In the Foreword, the author gives us some background into how she came to write this story: “In many southern states, educating slaves to read or write was illegal. […] I incorporated the element of educating slaves into this story and, in particular, with the protagonist and narrator of the story. […] Many of the scenes depicted were adapted from historical notes, letters, and other documentation from slaves who lived to tell their stories.” She succeeds admirably in giving us a look into the psyche of the young slave Oscar and rendering a heartbreaking account of the atrocities committed in the name of greed and prejudice.
Oscar’s story will haunt you for a long time after you have finished reading.

About the Author
Paulette Mahurin
Paulette Mahurin is a best selling literary fiction and historical fiction novelist. She lives with her husband Terry and two dogs, Max and Bella, in Ventura County, California. She grew up in West Los Angeles and attended UCLA, where she received a Master’s Degree in Science.

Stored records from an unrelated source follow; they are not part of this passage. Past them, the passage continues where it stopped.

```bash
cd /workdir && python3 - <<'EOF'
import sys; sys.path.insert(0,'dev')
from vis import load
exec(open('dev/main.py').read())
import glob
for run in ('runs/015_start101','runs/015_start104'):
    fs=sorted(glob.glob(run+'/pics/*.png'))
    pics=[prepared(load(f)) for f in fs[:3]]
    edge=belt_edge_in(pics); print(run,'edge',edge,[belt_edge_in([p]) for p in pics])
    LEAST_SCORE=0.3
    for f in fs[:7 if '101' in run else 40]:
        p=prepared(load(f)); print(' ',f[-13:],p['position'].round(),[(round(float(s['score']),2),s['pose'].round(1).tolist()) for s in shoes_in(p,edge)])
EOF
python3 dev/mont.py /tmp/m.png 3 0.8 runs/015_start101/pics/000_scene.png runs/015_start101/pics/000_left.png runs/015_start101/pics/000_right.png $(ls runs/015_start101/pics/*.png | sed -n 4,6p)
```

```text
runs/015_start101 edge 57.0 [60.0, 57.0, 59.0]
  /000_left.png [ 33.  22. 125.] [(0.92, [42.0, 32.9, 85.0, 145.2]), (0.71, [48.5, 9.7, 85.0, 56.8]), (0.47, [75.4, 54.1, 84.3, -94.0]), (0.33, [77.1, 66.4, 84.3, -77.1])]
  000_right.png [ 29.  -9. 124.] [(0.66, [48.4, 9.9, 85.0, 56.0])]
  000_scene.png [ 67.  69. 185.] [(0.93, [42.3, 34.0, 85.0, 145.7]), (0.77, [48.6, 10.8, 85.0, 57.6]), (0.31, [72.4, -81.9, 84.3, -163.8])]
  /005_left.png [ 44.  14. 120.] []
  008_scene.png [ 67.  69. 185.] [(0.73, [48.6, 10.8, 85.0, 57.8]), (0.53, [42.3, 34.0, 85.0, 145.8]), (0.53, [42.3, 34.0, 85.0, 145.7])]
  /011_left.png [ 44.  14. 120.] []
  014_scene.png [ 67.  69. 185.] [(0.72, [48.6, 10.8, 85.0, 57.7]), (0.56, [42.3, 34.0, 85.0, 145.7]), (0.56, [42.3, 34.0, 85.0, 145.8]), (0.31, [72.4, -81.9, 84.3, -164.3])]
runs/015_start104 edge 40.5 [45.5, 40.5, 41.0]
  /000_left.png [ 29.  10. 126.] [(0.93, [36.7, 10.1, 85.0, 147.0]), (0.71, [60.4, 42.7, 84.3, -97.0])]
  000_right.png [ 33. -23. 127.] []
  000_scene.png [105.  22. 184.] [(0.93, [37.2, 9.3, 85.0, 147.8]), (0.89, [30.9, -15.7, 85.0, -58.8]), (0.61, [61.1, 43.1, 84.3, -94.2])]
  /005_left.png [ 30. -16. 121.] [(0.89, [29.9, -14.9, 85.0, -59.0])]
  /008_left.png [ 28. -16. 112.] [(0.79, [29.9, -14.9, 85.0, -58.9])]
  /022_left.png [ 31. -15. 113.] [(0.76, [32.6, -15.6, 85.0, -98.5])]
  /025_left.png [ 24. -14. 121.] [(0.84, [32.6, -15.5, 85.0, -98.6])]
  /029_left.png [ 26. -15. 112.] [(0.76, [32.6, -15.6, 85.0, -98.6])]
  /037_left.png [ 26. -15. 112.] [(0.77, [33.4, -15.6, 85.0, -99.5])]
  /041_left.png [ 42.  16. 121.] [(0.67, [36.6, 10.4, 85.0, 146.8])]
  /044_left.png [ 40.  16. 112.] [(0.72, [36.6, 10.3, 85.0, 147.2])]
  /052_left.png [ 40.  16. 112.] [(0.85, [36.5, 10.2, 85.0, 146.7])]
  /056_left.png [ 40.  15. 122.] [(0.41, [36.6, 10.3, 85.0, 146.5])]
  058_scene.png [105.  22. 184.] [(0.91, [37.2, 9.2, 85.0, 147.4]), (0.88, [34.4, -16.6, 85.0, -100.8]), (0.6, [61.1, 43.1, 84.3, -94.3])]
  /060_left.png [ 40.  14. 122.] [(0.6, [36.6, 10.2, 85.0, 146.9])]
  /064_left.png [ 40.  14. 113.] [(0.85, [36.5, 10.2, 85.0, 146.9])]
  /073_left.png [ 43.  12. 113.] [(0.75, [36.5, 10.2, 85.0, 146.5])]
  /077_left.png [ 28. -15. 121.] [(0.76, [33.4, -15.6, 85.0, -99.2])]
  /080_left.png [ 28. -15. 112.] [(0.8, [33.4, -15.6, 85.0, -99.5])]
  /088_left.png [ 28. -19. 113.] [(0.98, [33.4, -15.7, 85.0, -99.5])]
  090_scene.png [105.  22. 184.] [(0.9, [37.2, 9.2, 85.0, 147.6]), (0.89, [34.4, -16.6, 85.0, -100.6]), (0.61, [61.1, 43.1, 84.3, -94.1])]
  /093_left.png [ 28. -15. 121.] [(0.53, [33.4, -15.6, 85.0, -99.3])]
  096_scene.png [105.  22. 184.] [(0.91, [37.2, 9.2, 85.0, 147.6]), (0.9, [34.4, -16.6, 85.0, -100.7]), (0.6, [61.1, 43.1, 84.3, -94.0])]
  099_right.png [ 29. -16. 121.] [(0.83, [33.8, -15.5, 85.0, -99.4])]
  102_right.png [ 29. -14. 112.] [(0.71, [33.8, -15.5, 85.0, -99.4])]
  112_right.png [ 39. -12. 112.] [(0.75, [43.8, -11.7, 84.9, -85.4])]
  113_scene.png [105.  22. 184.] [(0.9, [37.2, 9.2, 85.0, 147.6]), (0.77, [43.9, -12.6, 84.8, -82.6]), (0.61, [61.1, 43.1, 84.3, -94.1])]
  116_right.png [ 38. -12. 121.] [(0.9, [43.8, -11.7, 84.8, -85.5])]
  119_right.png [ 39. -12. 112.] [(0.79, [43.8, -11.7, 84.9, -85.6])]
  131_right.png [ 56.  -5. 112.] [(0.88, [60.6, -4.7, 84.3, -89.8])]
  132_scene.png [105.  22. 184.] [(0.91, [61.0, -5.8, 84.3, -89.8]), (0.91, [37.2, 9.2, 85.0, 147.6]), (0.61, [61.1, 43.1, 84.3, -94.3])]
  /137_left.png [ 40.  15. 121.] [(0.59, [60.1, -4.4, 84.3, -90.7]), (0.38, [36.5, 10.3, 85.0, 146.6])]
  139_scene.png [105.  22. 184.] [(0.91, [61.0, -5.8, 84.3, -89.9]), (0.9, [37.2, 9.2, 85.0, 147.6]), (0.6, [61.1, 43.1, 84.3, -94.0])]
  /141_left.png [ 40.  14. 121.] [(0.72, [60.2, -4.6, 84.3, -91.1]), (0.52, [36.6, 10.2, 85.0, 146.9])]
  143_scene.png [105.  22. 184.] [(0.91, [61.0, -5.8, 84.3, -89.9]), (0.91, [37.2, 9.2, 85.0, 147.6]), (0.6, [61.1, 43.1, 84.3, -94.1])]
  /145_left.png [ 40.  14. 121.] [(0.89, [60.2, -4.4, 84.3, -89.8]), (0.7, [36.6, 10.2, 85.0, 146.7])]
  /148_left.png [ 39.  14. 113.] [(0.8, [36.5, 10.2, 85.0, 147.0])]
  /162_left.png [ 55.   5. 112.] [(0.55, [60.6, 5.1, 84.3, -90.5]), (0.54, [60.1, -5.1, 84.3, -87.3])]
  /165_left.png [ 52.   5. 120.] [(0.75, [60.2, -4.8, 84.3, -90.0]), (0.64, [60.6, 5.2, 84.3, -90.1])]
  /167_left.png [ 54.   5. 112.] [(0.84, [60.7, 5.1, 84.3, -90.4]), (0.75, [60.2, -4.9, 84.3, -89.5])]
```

Her first novel, The Persecution of Mildred Dunlap, made it to Amazon bestseller lists and won awards, including best historical fiction 2012 in Turning the Pages Magazine. Her second novel, His Name Was Ben, originally written as an award winning short story while she was in college and later expanded into a novel, rose to bestseller lists its second week out. Her third novel, To Live Out Loud, won international critical acclaim and made it to multiple sites as favorite read book of 2015. Her fourth book, The Seven Year Dress, made it to the top ten bestseller lists on Amazon US, Amazon UK, and Amazon Australia. Her fifth book, The Day I Saw the Hummingbird, was released in September 2017.
Semi-retired, she continues to work part-time as a Nurse Practitioner in Ventura County. When she’s not writing, she does pro-bono consultation work with women with cancer, works in the Westminster Free Clinic as a volunteer provider, volunteers as a mediator in the Ventura County Courthouse for small claims cases, and involves herself, along with her husband, in dog rescue. Profits from her books go to help rescue dogs from kill shelters.